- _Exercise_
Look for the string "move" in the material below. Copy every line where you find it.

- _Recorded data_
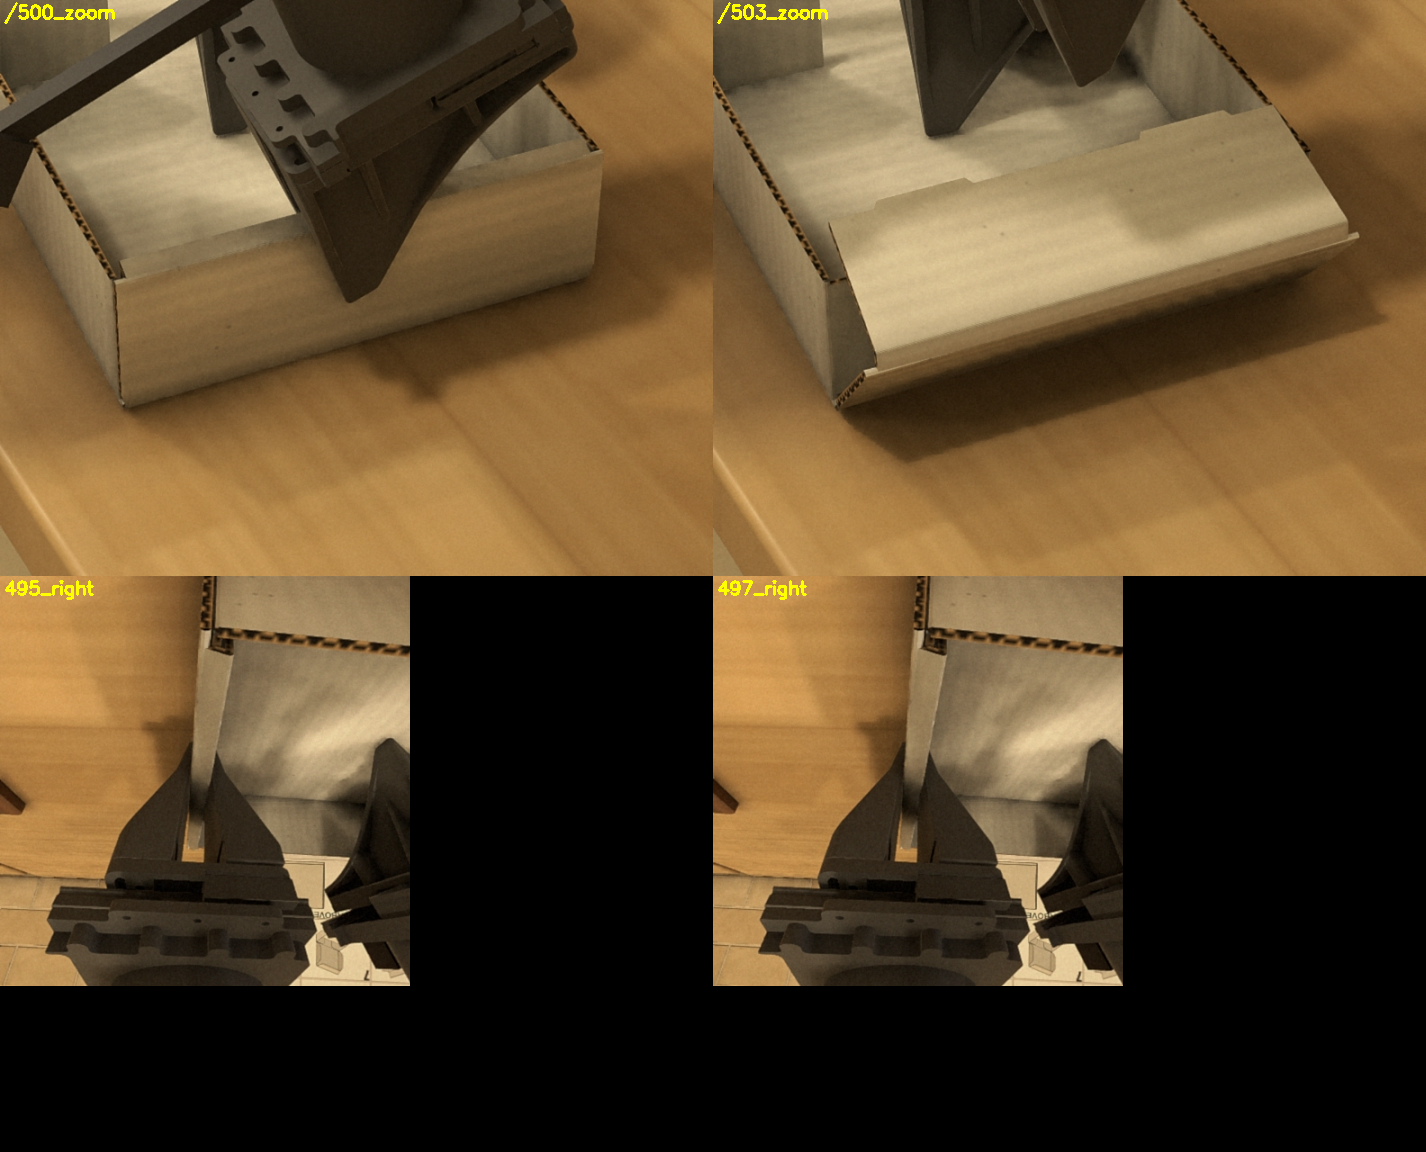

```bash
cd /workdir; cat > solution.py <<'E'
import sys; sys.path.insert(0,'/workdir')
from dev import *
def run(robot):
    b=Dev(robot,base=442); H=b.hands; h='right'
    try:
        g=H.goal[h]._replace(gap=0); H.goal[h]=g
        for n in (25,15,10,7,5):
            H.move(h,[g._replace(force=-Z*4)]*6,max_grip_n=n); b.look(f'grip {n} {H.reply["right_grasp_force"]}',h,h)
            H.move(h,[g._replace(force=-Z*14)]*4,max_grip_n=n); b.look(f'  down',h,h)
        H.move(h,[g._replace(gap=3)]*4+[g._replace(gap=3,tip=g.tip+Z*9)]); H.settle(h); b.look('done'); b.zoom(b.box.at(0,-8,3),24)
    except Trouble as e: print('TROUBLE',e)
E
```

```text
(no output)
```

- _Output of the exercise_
            H.move(h,[g._replace(force=-Z*4)]*6,max_grip_n=n); b.look(f'grip {n} {H.reply["right_grasp_force"]}',h,h)
            H.move(h,[g._replace(force=-Z*14)]*4,max_grip_n=n); b.look(f'  down',h,h)
        H.move(h,[g._replace(gap=3)]*4+[g._replace(gap=3,tip=g.tip+Z*9)]); H.settle(h); b.look('done'); b.zoom(b.box.at(0,-8,3),24)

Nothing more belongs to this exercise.